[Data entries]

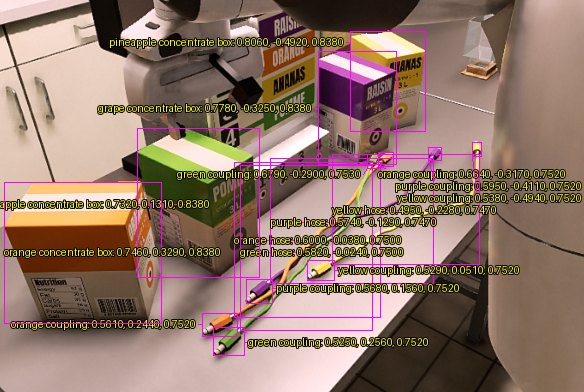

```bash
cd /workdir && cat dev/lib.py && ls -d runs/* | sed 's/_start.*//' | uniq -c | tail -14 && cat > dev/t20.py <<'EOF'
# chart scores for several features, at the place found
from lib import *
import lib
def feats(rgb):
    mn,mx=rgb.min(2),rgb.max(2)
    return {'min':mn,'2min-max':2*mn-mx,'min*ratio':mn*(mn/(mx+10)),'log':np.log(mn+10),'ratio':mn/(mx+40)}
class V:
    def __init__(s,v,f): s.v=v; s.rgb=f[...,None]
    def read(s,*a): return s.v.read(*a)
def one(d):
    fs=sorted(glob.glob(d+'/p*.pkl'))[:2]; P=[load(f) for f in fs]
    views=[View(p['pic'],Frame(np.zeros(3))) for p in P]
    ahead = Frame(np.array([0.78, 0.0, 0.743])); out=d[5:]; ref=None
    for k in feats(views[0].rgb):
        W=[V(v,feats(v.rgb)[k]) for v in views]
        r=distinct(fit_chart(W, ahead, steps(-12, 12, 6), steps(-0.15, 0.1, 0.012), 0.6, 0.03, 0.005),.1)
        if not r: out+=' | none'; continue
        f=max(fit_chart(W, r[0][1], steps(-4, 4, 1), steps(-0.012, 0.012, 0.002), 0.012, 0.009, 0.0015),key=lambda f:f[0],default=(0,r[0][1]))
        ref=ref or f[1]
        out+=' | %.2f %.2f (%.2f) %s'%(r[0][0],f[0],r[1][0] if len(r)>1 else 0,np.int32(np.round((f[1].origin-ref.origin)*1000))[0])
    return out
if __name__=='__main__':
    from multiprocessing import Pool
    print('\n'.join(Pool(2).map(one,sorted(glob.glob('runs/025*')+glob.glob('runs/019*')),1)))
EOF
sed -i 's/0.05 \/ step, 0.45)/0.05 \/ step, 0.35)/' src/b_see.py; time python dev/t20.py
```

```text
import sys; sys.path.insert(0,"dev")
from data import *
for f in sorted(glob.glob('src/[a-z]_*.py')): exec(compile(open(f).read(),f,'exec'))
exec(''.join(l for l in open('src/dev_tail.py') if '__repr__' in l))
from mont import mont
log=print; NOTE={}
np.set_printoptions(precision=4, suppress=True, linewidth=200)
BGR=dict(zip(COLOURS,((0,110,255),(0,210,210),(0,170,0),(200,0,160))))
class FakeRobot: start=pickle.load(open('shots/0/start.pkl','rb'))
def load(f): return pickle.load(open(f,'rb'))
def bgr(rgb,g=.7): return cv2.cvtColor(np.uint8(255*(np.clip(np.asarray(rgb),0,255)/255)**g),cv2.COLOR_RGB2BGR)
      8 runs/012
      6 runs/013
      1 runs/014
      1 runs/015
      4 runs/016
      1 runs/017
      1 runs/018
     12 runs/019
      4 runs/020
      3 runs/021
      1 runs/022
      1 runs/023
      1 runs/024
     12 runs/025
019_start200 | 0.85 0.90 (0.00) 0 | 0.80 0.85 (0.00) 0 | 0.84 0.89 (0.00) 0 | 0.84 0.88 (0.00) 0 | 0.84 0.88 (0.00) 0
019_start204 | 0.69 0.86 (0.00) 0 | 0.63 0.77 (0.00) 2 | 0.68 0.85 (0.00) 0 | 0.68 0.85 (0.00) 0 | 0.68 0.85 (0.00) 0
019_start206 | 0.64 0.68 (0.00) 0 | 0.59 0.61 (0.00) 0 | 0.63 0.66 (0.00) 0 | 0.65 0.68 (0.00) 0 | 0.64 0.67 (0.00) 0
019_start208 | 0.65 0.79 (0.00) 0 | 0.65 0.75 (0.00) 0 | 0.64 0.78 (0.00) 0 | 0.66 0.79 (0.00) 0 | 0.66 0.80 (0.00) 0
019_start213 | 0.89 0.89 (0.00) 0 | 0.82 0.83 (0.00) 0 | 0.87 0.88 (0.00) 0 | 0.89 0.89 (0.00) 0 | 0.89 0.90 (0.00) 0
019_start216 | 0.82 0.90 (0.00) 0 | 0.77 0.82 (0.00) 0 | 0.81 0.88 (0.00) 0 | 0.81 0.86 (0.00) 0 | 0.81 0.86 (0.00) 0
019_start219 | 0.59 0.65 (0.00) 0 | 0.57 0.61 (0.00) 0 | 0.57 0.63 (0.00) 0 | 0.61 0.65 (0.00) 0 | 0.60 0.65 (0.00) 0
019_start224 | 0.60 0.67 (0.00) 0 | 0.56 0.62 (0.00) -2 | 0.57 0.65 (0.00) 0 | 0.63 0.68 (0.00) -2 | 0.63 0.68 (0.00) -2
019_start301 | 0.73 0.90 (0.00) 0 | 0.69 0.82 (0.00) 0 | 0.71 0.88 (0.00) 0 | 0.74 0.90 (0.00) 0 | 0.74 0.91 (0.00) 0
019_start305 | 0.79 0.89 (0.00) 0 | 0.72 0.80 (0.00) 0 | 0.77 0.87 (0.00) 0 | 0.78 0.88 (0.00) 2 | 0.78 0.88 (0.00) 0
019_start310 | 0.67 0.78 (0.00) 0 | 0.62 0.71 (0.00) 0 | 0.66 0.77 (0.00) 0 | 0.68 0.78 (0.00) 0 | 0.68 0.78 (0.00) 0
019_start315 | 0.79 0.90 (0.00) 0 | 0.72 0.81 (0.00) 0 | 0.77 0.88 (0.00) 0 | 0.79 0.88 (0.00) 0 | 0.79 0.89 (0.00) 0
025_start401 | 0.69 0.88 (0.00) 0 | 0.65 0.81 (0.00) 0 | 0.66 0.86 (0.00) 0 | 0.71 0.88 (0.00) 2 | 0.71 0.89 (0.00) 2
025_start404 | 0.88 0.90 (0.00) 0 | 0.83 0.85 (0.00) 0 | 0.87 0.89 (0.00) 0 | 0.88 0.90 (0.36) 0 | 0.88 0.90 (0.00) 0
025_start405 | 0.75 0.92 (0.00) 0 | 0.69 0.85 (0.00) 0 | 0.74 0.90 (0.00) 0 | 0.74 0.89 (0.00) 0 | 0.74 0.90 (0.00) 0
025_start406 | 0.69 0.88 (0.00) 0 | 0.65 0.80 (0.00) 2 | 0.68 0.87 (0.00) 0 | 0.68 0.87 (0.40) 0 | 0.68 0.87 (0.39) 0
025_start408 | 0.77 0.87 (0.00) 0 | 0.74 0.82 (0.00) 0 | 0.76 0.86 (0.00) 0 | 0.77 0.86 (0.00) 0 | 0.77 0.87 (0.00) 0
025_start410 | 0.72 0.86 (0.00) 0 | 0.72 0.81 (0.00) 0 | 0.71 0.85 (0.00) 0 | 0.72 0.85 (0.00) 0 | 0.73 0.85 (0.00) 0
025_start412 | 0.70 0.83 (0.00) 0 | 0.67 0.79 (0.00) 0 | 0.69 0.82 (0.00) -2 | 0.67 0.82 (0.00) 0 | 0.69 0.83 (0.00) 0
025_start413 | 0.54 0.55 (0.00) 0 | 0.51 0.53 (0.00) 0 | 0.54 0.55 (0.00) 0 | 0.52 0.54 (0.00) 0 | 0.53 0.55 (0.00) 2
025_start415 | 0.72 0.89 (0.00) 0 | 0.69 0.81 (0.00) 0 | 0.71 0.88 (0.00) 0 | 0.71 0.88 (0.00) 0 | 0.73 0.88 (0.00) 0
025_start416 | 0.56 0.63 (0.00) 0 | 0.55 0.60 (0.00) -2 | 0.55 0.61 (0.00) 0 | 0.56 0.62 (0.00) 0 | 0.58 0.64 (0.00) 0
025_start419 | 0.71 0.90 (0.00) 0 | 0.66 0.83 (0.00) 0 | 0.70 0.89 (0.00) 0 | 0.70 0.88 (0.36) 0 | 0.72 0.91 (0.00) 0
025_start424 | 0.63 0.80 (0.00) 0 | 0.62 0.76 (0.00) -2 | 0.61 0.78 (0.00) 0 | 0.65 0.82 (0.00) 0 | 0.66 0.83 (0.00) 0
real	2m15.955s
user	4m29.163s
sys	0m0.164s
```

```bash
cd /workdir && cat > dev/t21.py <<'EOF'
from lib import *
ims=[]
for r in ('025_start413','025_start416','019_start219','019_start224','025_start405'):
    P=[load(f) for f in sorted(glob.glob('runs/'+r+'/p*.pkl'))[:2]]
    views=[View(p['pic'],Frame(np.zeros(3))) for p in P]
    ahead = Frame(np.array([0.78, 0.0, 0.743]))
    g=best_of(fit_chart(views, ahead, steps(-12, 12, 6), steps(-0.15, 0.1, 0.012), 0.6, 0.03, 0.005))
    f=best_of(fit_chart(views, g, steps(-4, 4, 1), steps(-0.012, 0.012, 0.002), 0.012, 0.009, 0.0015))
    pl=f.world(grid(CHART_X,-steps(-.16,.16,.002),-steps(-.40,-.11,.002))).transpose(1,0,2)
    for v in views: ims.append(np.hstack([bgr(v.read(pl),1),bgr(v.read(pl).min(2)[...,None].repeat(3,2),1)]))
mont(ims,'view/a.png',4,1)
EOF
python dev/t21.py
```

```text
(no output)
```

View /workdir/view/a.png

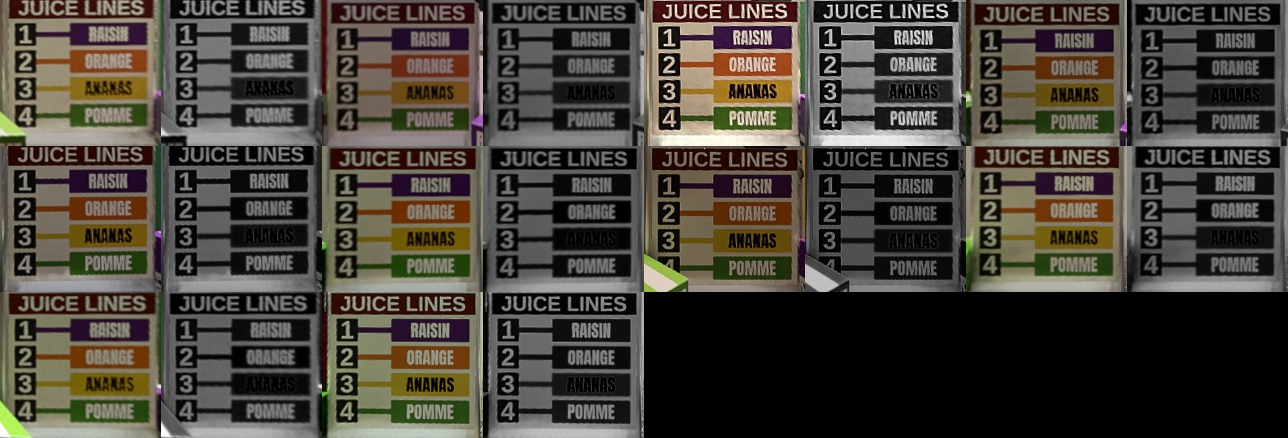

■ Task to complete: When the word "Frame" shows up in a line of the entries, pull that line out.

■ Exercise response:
    views=[View(p['pic'],Frame(np.zeros(3))) for p in P]
    ahead = Frame(np.array([0.78, 0.0, 0.743])); out=d[5:]; ref=None
    views=[View(p['pic'],Frame(np.zeros(3))) for p in P]
    ahead = Frame(np.array([0.78, 0.0, 0.743]))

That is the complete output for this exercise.